2022 derde jaar op rij met oversterfte

In 2022 overleden 170 duizend mensen. Dat waren er 14,5 duizend (9,3 procent) meer dan verwacht. In iedere leeftijdsgroep was de sterfte hoger dan verwacht. Vooral in de GGD-regio's Flevoland, Drenthe en Hollands-Noorden stierven meer mensen. Dat meldt het CBS op basis van voorlopige jaarcijfers.

De oversterfte in 2022 was iets lager dan in 2021 en 2020, maar een stuk hoger dan in jaren met zware griepgolven (zoals 2015 en 2018). In de eerste drie maanden van 2022 was er geen oversterfte, maar vanaf eind maart wel. Sinds die tijd was er in vrijwel elke week oversterfte. Half maart begon een griepepidemie die dertien weken duurde, en sinds half december was er opnieuw een griepepidemie. Ook komt er nog steeds COVID-19 voor. In 2020 en 2021 viel de oversterfte grotendeels samen met de COVID-19-sterfte, er was toen geen griepepidemie.

Sterfte aan COVID-19 tot en met september lager dan oversterfte
Voor de overledenen tot en met september 2022 is de doodsoorzaak bekend bij het CBS; er overleden 6 477 mensen aan COVID-19. Dat zijn er iets minder dan de oversterfte in die periode (7,7 duizend).

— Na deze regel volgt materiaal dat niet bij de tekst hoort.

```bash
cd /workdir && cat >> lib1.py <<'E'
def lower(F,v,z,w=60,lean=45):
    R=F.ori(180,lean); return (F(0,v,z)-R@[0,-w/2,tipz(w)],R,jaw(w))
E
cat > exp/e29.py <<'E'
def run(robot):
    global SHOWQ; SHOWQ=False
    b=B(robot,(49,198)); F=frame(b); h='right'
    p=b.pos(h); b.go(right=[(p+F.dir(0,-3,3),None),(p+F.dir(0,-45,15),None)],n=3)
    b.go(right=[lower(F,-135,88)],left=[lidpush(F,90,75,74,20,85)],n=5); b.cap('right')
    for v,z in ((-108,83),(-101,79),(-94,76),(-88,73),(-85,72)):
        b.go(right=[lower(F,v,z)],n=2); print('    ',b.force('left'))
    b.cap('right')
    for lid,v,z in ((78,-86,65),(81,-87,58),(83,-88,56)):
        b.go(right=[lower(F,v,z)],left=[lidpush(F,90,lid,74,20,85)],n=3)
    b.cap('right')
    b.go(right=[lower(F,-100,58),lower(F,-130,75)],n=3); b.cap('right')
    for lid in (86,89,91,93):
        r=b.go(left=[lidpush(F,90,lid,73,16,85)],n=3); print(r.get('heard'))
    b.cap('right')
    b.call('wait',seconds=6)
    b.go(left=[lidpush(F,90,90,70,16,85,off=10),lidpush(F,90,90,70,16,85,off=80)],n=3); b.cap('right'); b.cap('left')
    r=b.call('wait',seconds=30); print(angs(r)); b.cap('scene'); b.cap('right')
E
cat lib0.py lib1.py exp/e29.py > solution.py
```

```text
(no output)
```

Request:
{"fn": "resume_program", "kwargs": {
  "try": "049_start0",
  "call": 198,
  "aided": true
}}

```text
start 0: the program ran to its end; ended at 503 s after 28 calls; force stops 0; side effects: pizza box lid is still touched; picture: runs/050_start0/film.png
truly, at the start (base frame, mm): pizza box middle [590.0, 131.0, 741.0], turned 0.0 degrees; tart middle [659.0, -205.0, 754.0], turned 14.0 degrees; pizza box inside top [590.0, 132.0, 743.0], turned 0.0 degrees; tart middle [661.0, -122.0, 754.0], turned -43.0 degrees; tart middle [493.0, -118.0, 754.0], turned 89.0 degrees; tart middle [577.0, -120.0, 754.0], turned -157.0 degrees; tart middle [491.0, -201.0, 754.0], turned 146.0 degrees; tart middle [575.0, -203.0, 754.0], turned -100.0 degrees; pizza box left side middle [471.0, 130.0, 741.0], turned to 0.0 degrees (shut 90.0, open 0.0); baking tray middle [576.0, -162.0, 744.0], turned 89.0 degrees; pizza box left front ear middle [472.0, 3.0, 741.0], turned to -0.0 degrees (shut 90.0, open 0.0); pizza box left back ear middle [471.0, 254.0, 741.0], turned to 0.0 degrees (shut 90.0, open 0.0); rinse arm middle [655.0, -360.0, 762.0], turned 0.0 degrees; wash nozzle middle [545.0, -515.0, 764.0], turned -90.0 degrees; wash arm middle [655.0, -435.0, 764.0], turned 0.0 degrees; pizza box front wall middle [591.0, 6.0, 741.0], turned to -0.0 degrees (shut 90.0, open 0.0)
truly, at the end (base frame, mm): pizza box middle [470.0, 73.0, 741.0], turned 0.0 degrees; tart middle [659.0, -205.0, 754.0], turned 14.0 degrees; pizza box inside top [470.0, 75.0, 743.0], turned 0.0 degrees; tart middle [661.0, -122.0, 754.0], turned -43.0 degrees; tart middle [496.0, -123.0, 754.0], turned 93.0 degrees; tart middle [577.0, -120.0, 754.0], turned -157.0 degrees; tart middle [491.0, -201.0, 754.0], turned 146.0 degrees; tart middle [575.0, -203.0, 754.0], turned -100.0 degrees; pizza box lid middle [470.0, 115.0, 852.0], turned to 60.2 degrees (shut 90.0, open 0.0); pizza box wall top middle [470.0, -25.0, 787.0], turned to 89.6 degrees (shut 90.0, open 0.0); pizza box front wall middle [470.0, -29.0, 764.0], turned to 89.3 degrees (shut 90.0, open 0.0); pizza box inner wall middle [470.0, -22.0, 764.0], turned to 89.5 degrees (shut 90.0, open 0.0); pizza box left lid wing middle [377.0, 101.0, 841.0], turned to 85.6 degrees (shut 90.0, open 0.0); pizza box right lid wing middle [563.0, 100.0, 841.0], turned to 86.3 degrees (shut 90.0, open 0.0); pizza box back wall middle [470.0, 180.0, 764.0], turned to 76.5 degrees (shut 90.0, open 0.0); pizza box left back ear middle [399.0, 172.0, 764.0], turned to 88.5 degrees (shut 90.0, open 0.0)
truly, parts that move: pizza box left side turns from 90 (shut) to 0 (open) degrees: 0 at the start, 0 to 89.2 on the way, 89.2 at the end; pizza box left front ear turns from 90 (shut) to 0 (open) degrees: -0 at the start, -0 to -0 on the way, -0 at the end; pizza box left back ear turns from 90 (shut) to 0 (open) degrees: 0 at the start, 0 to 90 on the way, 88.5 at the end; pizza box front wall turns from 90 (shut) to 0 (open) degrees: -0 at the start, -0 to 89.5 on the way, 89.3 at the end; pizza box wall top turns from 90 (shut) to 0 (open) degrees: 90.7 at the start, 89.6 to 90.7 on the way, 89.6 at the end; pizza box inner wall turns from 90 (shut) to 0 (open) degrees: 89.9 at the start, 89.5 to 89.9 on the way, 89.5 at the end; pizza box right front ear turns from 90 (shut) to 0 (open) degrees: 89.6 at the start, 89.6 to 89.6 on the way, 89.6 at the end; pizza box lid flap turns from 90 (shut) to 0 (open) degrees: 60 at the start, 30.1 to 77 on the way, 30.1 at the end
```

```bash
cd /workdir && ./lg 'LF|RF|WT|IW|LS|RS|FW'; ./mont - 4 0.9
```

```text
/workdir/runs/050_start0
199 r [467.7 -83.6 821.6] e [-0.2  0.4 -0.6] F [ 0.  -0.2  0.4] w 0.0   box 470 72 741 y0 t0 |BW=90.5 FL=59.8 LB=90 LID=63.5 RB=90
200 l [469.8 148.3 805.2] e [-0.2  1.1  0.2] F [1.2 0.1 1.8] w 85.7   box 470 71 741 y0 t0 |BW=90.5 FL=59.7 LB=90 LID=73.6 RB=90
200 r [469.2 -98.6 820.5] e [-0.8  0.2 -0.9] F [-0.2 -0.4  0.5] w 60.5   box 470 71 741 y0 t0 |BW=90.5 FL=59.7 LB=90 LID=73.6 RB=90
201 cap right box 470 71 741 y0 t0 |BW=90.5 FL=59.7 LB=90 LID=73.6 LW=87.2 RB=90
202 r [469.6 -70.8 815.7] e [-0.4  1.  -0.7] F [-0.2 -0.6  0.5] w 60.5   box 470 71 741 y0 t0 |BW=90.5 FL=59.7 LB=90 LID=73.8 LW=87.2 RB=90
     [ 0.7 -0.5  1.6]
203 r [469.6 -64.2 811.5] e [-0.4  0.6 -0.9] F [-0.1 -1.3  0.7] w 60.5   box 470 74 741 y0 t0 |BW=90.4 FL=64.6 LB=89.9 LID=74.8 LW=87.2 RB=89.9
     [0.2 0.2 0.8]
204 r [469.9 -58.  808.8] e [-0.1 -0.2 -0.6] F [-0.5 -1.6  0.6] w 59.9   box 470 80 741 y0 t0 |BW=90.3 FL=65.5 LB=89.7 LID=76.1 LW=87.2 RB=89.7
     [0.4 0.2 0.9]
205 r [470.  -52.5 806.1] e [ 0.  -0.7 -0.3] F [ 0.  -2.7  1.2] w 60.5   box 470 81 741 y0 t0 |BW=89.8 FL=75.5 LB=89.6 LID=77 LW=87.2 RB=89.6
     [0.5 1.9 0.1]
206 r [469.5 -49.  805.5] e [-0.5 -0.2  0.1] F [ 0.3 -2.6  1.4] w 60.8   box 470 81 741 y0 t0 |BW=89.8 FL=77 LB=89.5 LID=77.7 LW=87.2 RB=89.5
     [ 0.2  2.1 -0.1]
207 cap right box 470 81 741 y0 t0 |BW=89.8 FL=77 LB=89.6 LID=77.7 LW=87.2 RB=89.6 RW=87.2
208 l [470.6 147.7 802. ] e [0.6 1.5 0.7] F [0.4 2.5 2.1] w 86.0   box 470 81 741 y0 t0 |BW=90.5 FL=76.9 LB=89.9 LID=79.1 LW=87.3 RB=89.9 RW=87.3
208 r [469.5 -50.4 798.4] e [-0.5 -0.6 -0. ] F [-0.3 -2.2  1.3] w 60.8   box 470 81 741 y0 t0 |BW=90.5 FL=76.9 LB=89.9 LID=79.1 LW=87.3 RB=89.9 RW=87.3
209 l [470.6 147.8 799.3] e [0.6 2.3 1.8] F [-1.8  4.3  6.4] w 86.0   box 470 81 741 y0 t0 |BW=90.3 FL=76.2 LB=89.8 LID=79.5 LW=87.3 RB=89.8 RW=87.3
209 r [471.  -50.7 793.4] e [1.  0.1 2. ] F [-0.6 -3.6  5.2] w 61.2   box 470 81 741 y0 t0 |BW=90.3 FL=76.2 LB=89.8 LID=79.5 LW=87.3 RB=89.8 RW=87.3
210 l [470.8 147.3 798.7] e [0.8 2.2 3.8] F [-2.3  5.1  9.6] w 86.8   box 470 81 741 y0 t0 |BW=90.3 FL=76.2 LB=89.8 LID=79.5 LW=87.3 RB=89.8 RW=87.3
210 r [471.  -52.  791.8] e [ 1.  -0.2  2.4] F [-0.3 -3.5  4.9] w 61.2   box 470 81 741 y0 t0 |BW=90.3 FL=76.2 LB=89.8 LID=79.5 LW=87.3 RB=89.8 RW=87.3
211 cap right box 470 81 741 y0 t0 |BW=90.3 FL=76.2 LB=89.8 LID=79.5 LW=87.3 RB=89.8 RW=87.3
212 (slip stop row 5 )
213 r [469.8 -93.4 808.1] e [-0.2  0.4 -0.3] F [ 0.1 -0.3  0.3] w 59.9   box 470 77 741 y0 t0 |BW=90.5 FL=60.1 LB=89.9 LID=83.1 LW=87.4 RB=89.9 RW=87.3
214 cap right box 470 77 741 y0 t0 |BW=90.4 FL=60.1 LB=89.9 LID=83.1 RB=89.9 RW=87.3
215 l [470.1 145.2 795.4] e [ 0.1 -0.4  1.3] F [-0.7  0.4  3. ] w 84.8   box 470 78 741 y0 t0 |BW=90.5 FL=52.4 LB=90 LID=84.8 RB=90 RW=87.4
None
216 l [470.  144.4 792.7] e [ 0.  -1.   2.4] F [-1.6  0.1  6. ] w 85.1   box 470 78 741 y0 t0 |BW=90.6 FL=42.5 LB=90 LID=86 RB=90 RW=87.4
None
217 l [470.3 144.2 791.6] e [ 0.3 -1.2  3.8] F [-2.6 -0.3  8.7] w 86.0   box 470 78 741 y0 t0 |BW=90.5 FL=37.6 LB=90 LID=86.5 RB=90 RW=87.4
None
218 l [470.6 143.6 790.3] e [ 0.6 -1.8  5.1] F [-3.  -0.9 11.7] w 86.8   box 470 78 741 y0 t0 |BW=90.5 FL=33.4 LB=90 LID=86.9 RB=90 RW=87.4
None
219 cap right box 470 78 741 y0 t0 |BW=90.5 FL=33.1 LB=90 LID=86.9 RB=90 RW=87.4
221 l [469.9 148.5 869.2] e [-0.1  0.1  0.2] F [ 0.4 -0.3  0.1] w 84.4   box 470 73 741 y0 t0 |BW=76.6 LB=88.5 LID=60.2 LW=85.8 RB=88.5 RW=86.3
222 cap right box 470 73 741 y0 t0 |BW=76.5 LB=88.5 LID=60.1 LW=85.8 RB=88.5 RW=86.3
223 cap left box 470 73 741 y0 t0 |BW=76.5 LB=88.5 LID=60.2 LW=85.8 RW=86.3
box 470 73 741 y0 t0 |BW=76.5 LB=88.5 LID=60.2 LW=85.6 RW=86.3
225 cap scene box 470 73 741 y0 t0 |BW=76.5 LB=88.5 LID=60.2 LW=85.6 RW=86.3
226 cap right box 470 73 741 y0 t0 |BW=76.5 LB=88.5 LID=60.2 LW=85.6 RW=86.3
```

In 2021 en 2020 was de sterfte aan COVID-19 hoger dan de oversterfte. Over de hele pandemie gezien is de COVID-19-sterfte groter dan de oversterfte.

Oversterfte in alle leeftijdsgroepen
In alle leeftijdsgroepen overleden in 2022 meer mensen dan verwacht voor die leeftijd. De oversterfte was het laagst onder 50- tot 65-jarigen (7 procent), en het hoogst onder mensen jonger dan 50 jaar (13 procent). Vergeleken met 2021 was de oversterfte lager in de drie leeftijdsgroepen tussen de 50 en 90 jaar, en hoger in de jongste en oudste leeftijdsgroep.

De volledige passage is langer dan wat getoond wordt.